Velen meenen, dat hij dom, zelfs koppig is; maar al wie hem lang in de kooi heeft gehad, zal hem geenszins van onverstand beschuldigen. Zonder de minste aarzeling neemt hij een meelworm of gekraakte noot uit de hand aan; aarzelt hij, dan is dit niet een gevolg van vrees, doch van onbekendheid met het voorwerp, dat hem voorgehouden wordt. Lust hij 't niet, dan doet hij ook volstrekt geen moeite om het uit uwe vingers op te pikken. Geeft men hem kanarie- in plaats van hennepzaad, dan tracht hij op allerlei wijzen dit uit zijne kooi te werpen; meestal werkt hij dan den geheelen etensbak langzaam aan naar buiten, en schrikt dan volstrekt niet, als deze wat hard en onverwachts naar beneden valt. De sluiting der kooideur maakt hij telkens open, komt dan heel bedaard naar buiten en gaat op zijne kooi zitten of wel, met eene uiterst bedaarde, zelfs deftige houding, bij zijne overige kooigenooten in de kamer bezoeken afleggen. Wegvliegen zal hij zelden, al staan ook de ramen wijd open. Zijne natuurlijke neiging tot breken en pluizen drijft er hem soms toe aan, zijne kooi stuk te bijten, waarbij hij meestal de splinters opeet. Hij zit niet gaarne bij andere vogels, en houdt zich dan ook bij voorkeur met zijne soortgenooten bezig. Hij twist niet, en, mogt soms de eene of andere oorzaak eenig verschil van gevoelen tusschen zoo'n paar opleveren, steeds blijft het bij bedreigingen, en uiterst zelden komen zij tot dadelijkheden.

Op zijn gevederte is hij bijzonder proper, en dagelijks pluist hij zich de pooten [ 154 ]schoon.
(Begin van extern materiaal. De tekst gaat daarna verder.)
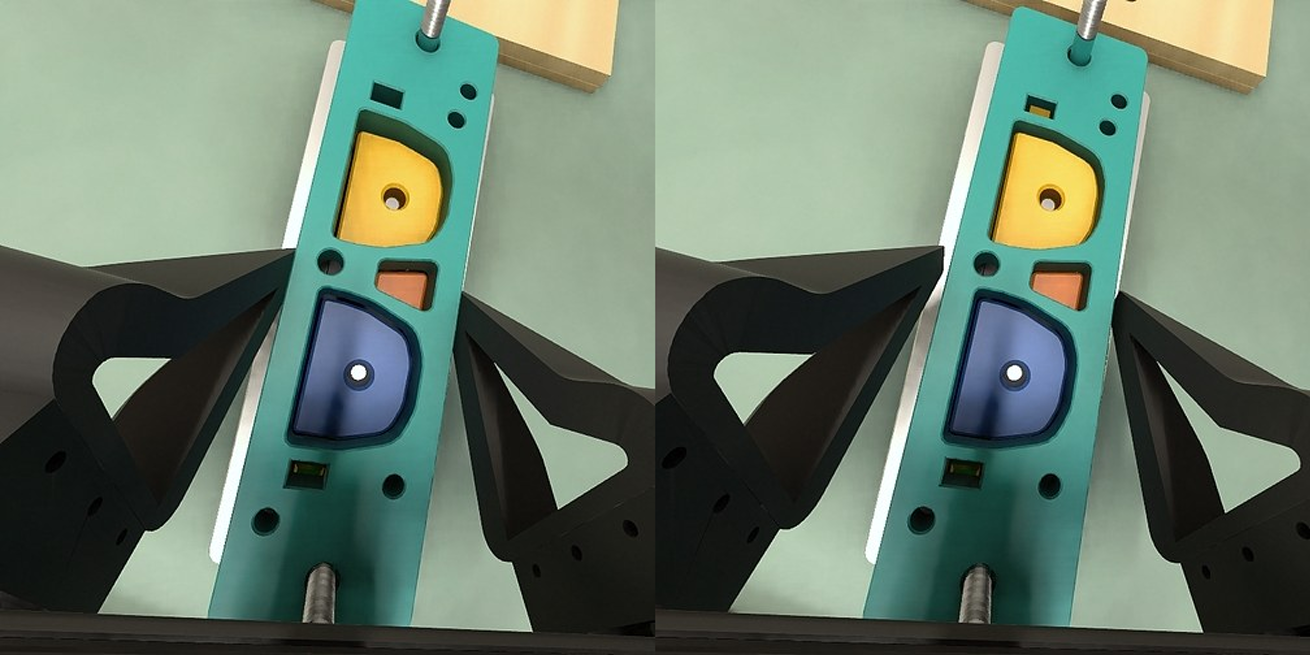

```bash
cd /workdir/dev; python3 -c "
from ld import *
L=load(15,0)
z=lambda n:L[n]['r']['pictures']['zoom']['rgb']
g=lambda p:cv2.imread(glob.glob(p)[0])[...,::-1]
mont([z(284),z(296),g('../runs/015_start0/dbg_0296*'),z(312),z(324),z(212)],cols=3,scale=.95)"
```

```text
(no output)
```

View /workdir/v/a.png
Een meelworm neemt hij meestal onder den poot, noten tusschen beide pooten, terwijl kleine zaden alleen in den bek genomen worden. De meeste voorwerpen, die ik in gevangenschap hield, hadden de zonderlinge gewoonte, hunne uitwerpselen uit de kooi te verwijderen, en wel door ze in den bek te nemen en zoo weg te slingeren. Ofschoon rustig van aard, zitten zij zelden lui op hunne ruststokjes, maar bewegen zich voortdurend, altijd loerende, pluizende of zich reinigende.

Tot voedsel geve men hun allerlei vette zaden, noten, bladscheuten, stukjes brood en, tot lekkernij, nu en dan een meelworm. Zij kunnen het in gevangenschap lang uithouden en zijn gezonde, sterke vogels, doch hun stemorgaan is al zeer weinig ontwikkeld. Hun zang is namelijk slechts eene aaneenschakeling van korte, als ware het stotterend voortgebragte phrasen. Het gelijkt eenigzins naar het gezang van het Sijsje, doch is minder hoog van toon, niet zoo lief, en altijd stamelend en met kort afgebroken syllaben. De zang zelf is echter niet een korte strophe, want de vogel kweelt en doet soms uren lang zijn best, en, indien hij jong gevangen is, slaagt hij er ook wel in, het geluid van de Kneu en den Goudvink aan te nemen.